If it limps: the first fix is authority. Your people can already do the work, so give them decision rights with clear boundaries: a spending limit, a discount limit, a rule for when to escalate. Decisions stack up in your inbox because nobody has been told they are allowed to make them.

If it runs with fires: the first fix is systems. Take the three things that caught fire last time you were away and write the playbook for each: the trigger, the steps, the standard, the owner. Thin systems fail quietly until you leave the room.

If it runs fine: the first fix is ambition. The business no longer needs you daily, so decide what you want from it next: scale it, step back, or make it sellable. Working on the business is now your actual job.

Why do most businesses fail the test?

Because doing the work yourself is faster today, and being needed feels good. Both are traps. Doing it yourself saves an hour this week and costs you the fortnight, every fortnight, for years. Being needed feels like being valuable, so owners quietly build businesses that cannot cope without them and call it dedication.

There is a practical reason too: nobody sets a date. A vague intention to delegate more rarely survives a busy Tuesday. A booked fortnight forces the issue, which is why the best version of this test ends with real flights.

Is this the same question the CoreOS Scorecard asks?

Yes. The Time question in the CoreOS Scorecard asks exactly this: could the business survive two weeks without you? The Scorecard is twelve tap-through questions, takes a few minutes, and gives you an instant score, with the option of an AI-generated twelve-month plan.
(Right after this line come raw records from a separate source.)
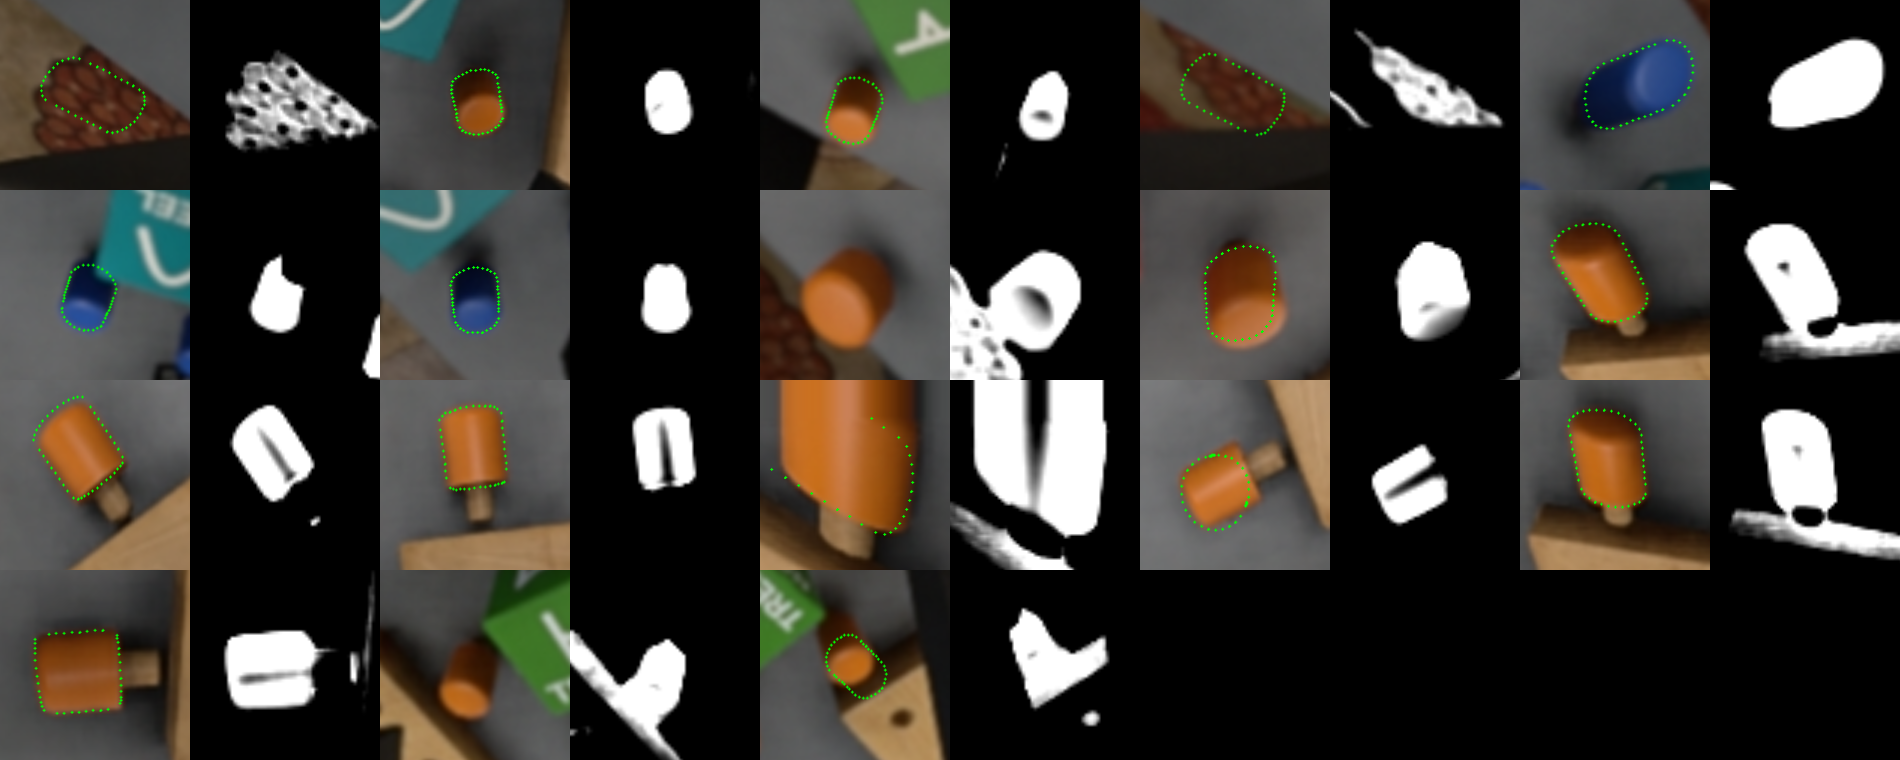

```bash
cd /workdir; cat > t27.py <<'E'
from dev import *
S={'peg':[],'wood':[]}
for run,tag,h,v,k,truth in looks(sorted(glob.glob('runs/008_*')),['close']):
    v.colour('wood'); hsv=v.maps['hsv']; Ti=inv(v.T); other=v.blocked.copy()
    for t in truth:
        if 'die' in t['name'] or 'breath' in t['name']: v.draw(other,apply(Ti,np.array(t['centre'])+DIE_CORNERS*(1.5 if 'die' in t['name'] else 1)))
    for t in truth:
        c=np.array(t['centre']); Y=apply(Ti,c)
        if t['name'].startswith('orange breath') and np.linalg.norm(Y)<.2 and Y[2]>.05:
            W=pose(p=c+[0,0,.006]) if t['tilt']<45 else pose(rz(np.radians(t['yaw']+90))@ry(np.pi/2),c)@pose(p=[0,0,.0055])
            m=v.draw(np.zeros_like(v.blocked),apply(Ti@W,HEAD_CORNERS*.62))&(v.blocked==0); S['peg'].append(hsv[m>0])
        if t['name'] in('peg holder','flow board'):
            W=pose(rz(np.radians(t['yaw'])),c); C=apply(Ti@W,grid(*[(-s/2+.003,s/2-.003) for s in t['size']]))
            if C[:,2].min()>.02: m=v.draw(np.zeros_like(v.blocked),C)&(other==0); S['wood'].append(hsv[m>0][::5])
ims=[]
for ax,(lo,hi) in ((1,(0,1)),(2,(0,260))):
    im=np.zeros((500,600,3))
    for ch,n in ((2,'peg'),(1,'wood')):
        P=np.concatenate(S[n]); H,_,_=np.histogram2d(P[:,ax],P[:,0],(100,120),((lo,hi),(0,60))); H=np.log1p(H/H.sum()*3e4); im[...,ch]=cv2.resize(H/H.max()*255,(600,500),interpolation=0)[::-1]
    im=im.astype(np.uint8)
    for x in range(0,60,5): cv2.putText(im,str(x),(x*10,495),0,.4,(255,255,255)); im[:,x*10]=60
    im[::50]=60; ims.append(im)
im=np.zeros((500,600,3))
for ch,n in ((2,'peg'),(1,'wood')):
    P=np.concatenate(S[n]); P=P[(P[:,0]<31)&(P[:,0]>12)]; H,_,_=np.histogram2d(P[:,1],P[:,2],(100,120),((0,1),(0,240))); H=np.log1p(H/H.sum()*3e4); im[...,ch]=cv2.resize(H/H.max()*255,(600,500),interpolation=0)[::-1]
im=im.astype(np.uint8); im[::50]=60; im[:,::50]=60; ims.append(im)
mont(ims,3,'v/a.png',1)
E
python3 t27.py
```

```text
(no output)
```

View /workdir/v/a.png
Free, no sales call attached.

If you already know your answer is “stops dead” or “limps” and want a structured way out, that is the work I do with owners inside Momentum: a monthly strategy session, accountability between sessions, and the CoreOS framework applied to your business. If you are weighing up whether coaching is the right kind of help at all, start with how Core compares with other options. Either way, run the test first. Ten minutes, no spreadsheet, and you will know exactly where you stand.

NT

Nick Thorpe

16 years a British Army officer, then a decade building his own companies. Coaches business owners on the CoreOS framework. The story.

Frequently asked questions

What counts as fully offline for the test?

No phone, no email, no messages, no checking in. If the business can reach you, the test is measuring your availability rather than the business. In real life a pre-agreed route for genuine emergencies is sensible, but for the thought experiment assume even that stays silent.

My business is just me. Does the test still apply?

Yes, and the result will be stops dead, which is useful to admit. A one-person business fails the test by definition, so the question becomes whether you want it to stay that way. If you do, plan your finances around unpaid holidays. If you do not, your first hire or first outsourced function is your version of the fix.

Should I actually book the two weeks, or just imagine them?

Imagine first, then book. The thought experiment shows you the gaps; the booked holiday forces you to close them. A real date in the calendar does more for delegation than any amount of good intent. Start with a long weekend if a fortnight feels reckless, then extend.

How long does it take to get from stops dead to runs fine?

It depends on the size of the team and how much of the business currently lives in your head, so treat any fixed timescale with suspicion. Expect deliberate work over months per level rather than a quick fix. The order matters more than the speed: separation first, then authority, then systems, then ownership.